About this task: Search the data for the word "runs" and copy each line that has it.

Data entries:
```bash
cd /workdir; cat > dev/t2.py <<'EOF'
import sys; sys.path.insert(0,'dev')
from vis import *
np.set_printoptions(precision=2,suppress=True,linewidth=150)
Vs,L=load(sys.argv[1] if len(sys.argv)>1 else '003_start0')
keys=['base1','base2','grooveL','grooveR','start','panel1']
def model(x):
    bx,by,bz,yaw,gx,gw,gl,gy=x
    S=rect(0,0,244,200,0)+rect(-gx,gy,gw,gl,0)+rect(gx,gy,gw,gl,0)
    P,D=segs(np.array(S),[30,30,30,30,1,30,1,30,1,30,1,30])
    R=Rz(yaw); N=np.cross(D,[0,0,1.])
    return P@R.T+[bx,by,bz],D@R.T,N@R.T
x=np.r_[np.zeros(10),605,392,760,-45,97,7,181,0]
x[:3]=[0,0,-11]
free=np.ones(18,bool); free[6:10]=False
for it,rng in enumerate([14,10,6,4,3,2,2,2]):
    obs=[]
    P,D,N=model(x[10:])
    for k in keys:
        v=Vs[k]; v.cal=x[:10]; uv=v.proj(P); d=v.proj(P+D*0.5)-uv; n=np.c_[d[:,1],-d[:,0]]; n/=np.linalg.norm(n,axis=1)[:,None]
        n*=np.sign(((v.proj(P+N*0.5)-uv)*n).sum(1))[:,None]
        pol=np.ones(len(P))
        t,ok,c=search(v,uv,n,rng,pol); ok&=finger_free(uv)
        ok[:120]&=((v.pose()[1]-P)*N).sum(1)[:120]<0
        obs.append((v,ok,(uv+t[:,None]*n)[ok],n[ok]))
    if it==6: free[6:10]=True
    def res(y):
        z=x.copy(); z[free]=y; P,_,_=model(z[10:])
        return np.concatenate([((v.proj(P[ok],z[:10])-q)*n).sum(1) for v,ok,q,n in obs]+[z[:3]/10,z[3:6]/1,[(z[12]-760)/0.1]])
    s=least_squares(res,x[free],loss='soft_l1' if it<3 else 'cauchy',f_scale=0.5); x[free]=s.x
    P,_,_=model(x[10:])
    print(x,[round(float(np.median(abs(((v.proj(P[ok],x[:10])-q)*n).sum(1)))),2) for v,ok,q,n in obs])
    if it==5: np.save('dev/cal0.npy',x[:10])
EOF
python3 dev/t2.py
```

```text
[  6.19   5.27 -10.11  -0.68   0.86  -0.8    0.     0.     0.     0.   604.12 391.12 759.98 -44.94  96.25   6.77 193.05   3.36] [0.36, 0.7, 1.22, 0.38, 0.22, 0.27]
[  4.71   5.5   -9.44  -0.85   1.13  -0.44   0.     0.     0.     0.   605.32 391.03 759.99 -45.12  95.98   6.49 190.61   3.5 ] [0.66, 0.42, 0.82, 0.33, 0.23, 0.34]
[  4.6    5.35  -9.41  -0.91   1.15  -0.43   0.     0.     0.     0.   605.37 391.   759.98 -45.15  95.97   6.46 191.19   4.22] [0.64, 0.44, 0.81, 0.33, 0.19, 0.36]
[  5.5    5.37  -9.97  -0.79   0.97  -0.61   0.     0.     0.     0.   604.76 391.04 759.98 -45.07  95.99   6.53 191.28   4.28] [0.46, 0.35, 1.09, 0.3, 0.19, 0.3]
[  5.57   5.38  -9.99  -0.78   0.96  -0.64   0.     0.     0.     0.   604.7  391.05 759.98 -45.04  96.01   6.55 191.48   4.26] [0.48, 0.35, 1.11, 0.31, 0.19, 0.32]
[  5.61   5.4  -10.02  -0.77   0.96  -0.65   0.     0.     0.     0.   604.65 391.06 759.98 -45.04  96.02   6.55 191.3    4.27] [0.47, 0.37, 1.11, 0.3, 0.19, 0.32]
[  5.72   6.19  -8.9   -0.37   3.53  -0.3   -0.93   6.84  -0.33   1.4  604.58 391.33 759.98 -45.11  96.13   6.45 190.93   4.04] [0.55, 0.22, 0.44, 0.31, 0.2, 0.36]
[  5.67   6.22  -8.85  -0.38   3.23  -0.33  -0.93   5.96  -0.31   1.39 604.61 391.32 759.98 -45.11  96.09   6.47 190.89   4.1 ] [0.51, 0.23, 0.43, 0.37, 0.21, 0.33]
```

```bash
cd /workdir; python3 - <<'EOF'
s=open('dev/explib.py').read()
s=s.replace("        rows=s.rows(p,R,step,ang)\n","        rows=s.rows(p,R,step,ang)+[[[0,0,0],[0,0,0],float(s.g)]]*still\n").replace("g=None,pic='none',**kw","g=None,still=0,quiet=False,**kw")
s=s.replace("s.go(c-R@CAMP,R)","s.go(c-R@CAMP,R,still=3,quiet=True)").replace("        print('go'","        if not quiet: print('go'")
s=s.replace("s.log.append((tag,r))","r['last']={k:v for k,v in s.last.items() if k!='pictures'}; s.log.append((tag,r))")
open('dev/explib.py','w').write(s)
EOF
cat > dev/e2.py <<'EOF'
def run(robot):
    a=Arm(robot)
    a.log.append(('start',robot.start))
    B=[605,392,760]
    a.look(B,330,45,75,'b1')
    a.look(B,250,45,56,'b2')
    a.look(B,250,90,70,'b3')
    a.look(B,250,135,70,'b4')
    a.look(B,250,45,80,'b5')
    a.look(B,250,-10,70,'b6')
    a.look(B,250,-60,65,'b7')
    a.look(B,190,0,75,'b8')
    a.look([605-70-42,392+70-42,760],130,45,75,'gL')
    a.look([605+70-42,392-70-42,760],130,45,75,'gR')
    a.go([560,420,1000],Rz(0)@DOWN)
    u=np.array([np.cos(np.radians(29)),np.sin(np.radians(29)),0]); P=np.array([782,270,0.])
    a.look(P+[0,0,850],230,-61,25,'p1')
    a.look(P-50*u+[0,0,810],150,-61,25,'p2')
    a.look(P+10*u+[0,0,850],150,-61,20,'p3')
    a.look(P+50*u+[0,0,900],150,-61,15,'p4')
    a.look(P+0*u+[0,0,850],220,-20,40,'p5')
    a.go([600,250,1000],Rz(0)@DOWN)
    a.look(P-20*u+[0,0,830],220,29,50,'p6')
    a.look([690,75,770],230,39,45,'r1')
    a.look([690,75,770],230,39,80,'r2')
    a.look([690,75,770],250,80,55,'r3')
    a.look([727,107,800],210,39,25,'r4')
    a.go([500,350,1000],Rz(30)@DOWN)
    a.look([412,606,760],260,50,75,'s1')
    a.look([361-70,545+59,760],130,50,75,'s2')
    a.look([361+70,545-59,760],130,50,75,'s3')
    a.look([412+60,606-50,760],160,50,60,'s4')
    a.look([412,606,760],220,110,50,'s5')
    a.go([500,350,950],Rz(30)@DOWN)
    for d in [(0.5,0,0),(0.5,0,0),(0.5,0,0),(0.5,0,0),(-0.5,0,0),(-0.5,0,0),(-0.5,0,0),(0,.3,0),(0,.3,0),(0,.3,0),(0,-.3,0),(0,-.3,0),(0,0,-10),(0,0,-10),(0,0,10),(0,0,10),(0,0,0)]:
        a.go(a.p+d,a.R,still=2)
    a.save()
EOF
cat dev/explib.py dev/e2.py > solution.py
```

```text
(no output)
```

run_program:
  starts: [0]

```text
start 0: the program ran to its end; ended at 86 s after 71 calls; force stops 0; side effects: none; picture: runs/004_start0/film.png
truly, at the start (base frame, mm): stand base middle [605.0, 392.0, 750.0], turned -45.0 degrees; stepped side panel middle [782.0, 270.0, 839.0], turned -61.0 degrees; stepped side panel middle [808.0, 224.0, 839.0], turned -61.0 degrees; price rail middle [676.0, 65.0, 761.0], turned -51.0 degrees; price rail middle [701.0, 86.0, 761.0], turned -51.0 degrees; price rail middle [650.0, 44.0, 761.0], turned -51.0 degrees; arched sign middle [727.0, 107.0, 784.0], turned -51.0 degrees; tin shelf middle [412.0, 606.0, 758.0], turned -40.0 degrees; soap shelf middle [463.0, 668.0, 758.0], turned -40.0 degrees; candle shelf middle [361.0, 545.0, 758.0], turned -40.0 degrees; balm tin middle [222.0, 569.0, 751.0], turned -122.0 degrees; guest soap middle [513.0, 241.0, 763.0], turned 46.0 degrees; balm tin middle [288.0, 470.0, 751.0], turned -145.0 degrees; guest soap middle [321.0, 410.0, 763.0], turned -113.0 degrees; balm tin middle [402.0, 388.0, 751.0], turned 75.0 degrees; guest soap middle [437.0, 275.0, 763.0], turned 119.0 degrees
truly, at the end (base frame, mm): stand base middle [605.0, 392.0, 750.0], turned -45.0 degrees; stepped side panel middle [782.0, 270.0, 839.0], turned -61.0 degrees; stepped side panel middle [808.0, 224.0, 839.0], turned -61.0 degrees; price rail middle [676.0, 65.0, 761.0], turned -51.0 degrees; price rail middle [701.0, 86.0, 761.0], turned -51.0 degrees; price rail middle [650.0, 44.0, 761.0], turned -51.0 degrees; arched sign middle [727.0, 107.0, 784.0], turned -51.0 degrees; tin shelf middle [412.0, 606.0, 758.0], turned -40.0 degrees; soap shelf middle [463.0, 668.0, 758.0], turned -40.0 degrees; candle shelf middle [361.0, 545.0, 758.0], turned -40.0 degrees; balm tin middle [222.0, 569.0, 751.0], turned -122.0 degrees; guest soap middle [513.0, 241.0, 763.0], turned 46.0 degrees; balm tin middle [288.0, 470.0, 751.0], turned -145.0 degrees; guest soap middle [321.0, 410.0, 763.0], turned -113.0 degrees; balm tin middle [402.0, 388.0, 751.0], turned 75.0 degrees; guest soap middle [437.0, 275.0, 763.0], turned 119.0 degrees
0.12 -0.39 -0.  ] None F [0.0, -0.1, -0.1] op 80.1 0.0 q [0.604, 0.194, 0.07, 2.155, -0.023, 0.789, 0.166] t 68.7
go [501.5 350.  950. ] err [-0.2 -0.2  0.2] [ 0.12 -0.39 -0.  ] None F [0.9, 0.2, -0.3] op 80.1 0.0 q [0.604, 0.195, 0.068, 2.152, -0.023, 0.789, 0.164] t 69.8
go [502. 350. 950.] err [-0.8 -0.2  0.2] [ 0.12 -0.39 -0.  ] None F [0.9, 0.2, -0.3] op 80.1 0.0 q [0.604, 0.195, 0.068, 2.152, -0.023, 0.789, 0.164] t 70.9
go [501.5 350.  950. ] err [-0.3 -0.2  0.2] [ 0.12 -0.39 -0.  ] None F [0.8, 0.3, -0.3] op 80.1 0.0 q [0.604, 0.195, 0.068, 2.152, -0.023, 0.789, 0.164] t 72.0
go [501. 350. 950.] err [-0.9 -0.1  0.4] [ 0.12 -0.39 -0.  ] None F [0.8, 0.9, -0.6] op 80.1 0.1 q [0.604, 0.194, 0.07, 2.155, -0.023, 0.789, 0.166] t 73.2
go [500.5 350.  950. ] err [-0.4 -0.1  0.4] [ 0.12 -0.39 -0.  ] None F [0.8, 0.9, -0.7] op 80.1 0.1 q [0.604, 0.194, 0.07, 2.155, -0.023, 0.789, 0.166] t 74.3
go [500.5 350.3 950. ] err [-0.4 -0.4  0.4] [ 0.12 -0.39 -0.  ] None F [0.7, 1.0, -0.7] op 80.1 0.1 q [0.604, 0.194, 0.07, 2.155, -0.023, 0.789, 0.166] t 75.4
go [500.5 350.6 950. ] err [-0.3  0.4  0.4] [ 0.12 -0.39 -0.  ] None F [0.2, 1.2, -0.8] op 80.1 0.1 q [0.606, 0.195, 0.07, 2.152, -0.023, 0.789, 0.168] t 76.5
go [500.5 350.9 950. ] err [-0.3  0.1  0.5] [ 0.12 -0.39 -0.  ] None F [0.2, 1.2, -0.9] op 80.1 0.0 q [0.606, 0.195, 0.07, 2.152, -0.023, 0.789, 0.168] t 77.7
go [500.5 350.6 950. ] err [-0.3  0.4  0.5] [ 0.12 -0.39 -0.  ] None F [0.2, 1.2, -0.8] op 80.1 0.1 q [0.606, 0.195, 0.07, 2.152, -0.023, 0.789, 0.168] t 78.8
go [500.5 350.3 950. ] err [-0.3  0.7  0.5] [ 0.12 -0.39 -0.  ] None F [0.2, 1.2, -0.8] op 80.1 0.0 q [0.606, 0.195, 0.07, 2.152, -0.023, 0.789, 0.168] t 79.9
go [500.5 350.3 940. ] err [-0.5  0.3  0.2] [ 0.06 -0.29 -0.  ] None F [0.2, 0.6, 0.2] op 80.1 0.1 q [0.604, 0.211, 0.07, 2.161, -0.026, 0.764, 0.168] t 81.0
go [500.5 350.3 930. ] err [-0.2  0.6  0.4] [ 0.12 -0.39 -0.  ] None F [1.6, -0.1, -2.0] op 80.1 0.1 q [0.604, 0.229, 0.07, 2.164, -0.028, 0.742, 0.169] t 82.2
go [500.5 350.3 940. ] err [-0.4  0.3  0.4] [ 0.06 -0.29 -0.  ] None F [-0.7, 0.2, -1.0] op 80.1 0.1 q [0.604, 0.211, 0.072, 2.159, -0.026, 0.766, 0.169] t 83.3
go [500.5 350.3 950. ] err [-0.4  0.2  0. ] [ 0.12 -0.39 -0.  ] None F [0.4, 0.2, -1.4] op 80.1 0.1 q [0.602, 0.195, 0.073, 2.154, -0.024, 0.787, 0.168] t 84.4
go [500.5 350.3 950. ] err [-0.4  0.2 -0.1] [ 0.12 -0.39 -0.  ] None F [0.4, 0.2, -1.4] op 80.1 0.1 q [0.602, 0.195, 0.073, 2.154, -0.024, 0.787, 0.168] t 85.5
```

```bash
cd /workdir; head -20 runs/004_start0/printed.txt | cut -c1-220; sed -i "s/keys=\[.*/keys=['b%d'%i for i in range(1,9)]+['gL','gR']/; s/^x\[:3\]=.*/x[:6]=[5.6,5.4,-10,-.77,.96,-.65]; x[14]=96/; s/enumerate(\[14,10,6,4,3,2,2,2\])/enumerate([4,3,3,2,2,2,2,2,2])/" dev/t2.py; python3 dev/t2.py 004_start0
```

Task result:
start 0: the program ran to its end; ended at 86 s after 71 calls; force stops 0; side effects: none; picture: runs/004_start0/film.png
cd /workdir; head -20 runs/004_start0/printed.txt | cut -c1-220; sed -i "s/keys=\[.*/keys=['b%d'%i for i in range(1,9)]+['gL','gR']/; s/^x\[:3\]=.*/x[:6]=[5.6,5.4,-10,-.77,.96,-.65]; x[14]=96/; s/enumerate(\[14,10,6,4,3,2,2,2\])/enumerate([4,3,3,2,2,2,2,2,2])/" dev/t2.py; python3 dev/t2.py 004_start0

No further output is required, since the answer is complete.